Aus der Sitzung des Gemeinderates vom 09.05.2011

icon.crdate13.05.2011

Das Protokoll lesen Sie bitte im folgenden Text.

Offene Jugendarbeit - Jahresbericht 2010 des Jugendreferats
Die Jugendreferentin, Mirjam Bareis, gab den Mitgliedern des Gemeinderates mit der Vorstellung des Jahresberichts 2010 wieder einen Überblick über die offene Jugendarbeit in der Stadt.
Frau Bareis ist seit 2003 Jugendreferentin in Neuenstadt. Sie hat ihre bisherige Anstellung im Jahr 2010 auf 50 % reduziert, um Zeit für andere Aufgaben im Bereich der Jugendarbeit im Landkreis zu übernehmen. Seit 2011 beschäftigt die Stadt über die evangelische Jugendhilfe Friedenshort Frau Esther Ihm, die ebenfalls anwesend war und sich dem Gremium vorstellte.
Neben dem Überblick über die Arbeit und die Aktivitäten des Jugendreferats im abgelaufenen Jahr zeigte die Jugendreferentin auch Auswertungen und Perspektiven auf.
Das Jugendhaus „INTZ“ in der Öhringer Straße rundet das Angebot für Kinder und Jugendliche in unserer Stadt neben dem vorbildlichen Angebot durch unsere aktiven Vereine ab. Inzwischen ist auch der Freizeitkalender für das Jahr 2011 erschienen. Er bietet ein buntes Programm aus Sport, kreativen Angeboten, Musik und Kunst. Am 22.07.2011 wird wieder im Bereich des Sportgeländes die 3. „Spaßfabrik“ durchgeführt werden.
Gemeinderat und Bürgermeister dankten der Jugendreferentin für die sehr gute Arbeit zum Wohle der Kinder und der Jugendlichen in der Stadt.

Außenbereichsabkopplung „Wergen“ in Stein a. K. – Beratung der Entwurfsplanung
Der Gemeinderat hat am 21.07.2008 der Fortschreibung des allgemeinen Kanalisationsplanes (AKP) und einer Prioritätenliste zugestimmt. Die Zustimmung erfolgte unter dem Vorbehalt der Finanzierbarkeit. Eine der dringendsten Maßnahmen war die Außenbereichsabkopplung des Gebietes „Wergen“ in Stein.

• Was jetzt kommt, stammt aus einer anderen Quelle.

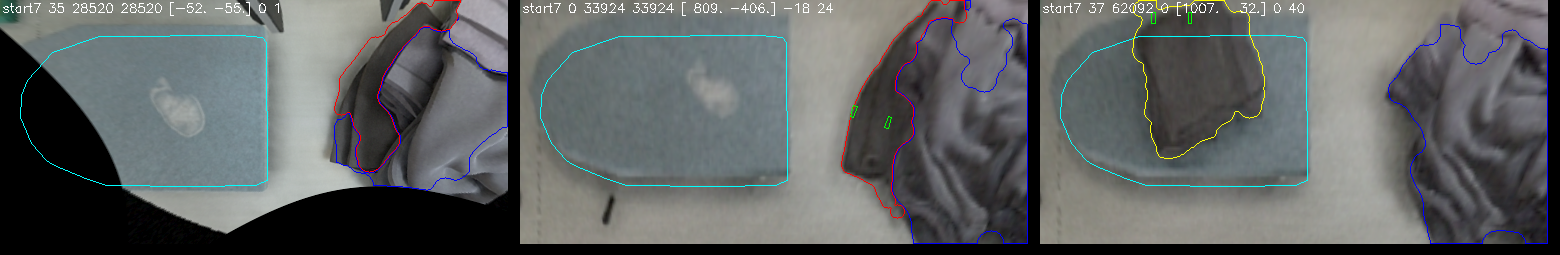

Im Hauhaltsplan 2010 waren Planungsmittel eingestellt. Mit der Planung wurde die Ingenieursgesellschaft Nussbaum aus Bretzfeld beauftragt, die nun die Entwurfsplanung erstellt hat. Die Entwurfsplanung wurde in der Sitzung von Herrn Nussbaum erläutert.
Zuvor wurde sie auch im Ortschaftsrat vorgestellt und im Vorfeld mit dem Landratsamt Heilbronn als Genehmigungsbehörde abgestimmt. Das Landratsamt stimmt der Planung grundsätzlich zu, hat jedoch darauf hingewiesen, dass eine wasserrechtliche Genehmigung erforderlich ist. Für die Erteilung dieser Genehmigung müssen vorher sämtliche Zustimmungen der betroffenen Grundstückseigentümer vorliegen. Zusätzlich müssen die Pläne öffentlich ausgelegt werden. Sicherlich wird dies ein halbes Jahr dauern. Die Maßnahme kann somit vorbehaltlich der Finanzierung frühestens im Jahr 2012 umgesetzt werden.
Die Planung geht von 2 Bauabschnitten aus. Die Kostenberechnung des Ingenieurbüros für den ersten Bauabschnitt beläuft sich auf 300.000 €, die für den zweiten Abschnitt auf 150.000 €.
Seitens des Ingenieurbüros wird vorgeschlagen, vorerst nur den ersten Bauabschnitt umzusetzen und die Realisierung des zweiten Abschnittes zurückzustellen. Der Gemeinderat stimmte der Entwurfsplanung und der Kostenberechnung zu und beauftragt die Verwaltung, das weitere Verfahren voranzutreiben.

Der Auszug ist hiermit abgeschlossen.